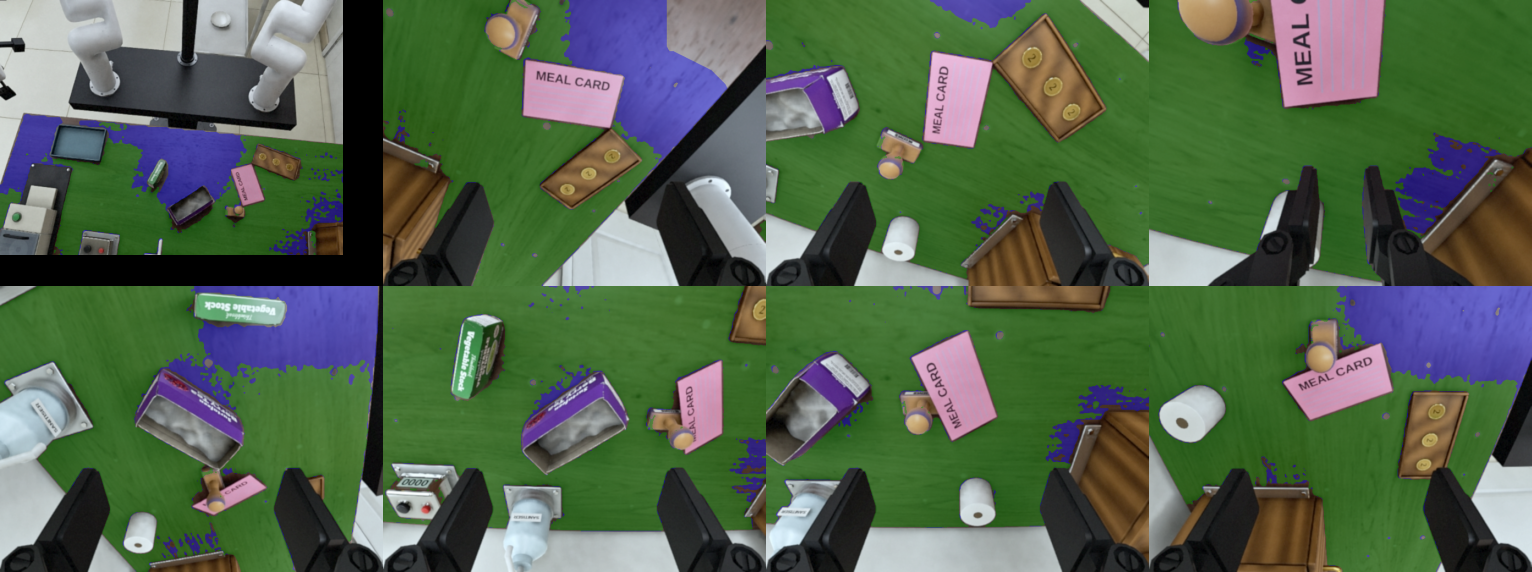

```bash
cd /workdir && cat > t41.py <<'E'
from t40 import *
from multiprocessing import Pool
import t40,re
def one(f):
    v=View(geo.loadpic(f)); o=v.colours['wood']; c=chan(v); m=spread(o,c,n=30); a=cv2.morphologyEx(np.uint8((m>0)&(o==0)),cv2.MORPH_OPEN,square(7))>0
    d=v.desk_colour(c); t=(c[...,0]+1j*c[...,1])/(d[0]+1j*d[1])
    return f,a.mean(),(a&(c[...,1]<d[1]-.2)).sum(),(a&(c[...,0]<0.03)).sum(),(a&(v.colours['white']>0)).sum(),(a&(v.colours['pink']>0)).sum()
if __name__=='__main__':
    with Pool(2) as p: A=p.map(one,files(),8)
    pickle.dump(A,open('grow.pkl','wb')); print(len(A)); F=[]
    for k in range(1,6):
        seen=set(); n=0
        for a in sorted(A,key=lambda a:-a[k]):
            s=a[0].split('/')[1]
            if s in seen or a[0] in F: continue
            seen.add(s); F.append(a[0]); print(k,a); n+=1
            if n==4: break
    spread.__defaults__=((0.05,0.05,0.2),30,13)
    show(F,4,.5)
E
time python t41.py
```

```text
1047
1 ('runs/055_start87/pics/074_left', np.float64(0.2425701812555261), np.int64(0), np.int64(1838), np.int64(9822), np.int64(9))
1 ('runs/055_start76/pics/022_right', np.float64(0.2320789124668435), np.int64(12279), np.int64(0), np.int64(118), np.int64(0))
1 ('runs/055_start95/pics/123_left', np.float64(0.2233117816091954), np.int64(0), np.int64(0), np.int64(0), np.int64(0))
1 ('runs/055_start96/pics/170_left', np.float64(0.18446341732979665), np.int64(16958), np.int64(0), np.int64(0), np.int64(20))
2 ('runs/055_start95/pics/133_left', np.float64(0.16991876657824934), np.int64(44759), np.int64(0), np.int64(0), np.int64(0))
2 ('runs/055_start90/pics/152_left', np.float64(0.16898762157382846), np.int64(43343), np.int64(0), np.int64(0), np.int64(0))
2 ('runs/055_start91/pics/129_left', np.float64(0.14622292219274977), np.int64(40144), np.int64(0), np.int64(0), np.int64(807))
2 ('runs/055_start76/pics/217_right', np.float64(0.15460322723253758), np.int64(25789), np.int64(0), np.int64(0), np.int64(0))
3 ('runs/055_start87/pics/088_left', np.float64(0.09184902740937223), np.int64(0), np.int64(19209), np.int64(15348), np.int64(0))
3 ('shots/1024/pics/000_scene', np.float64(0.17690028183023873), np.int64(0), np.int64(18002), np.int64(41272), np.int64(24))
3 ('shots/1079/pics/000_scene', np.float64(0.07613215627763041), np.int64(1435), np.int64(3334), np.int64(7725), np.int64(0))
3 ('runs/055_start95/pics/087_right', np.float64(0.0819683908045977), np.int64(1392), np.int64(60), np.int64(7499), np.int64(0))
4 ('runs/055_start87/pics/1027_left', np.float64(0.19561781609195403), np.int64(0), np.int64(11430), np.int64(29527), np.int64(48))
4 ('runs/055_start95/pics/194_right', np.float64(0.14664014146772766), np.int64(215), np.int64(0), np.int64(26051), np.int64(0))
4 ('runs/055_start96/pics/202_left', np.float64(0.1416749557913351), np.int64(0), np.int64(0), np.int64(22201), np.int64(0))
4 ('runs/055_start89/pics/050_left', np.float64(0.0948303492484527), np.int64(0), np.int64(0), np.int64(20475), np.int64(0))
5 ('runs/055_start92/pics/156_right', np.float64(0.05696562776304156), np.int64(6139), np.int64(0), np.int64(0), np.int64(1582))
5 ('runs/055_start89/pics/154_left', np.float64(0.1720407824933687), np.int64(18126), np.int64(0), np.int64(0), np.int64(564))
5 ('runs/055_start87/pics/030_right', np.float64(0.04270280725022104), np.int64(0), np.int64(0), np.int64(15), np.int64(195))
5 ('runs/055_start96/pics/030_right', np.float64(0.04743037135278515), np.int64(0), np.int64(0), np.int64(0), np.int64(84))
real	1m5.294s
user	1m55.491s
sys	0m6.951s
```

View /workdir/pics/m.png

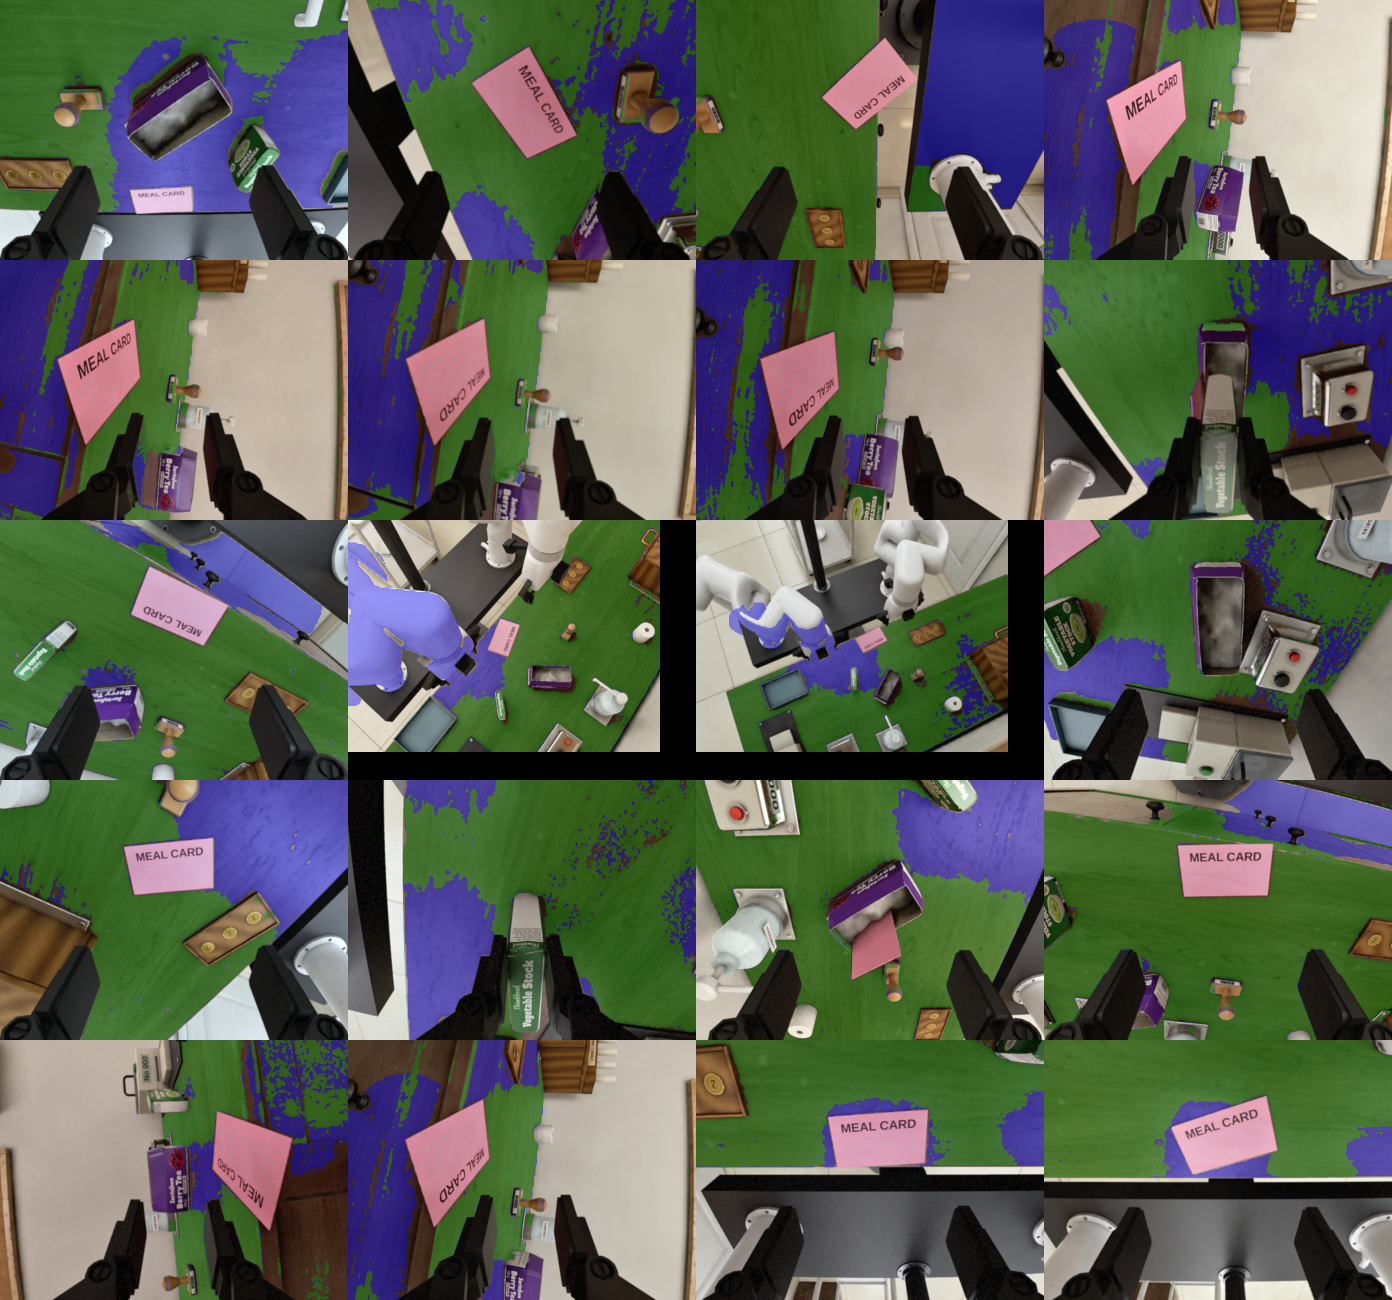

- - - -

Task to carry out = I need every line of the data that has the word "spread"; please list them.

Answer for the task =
    v=View(geo.loadpic(f)); o=v.colours['wood']; c=chan(v); m=spread(o,c,n=30); a=cv2.morphologyEx(np.uint8((m>0)&(o==0)),cv2.MORPH_OPEN,square(7))>0
    spread.__defaults__=((0.05,0.05,0.2),30,13)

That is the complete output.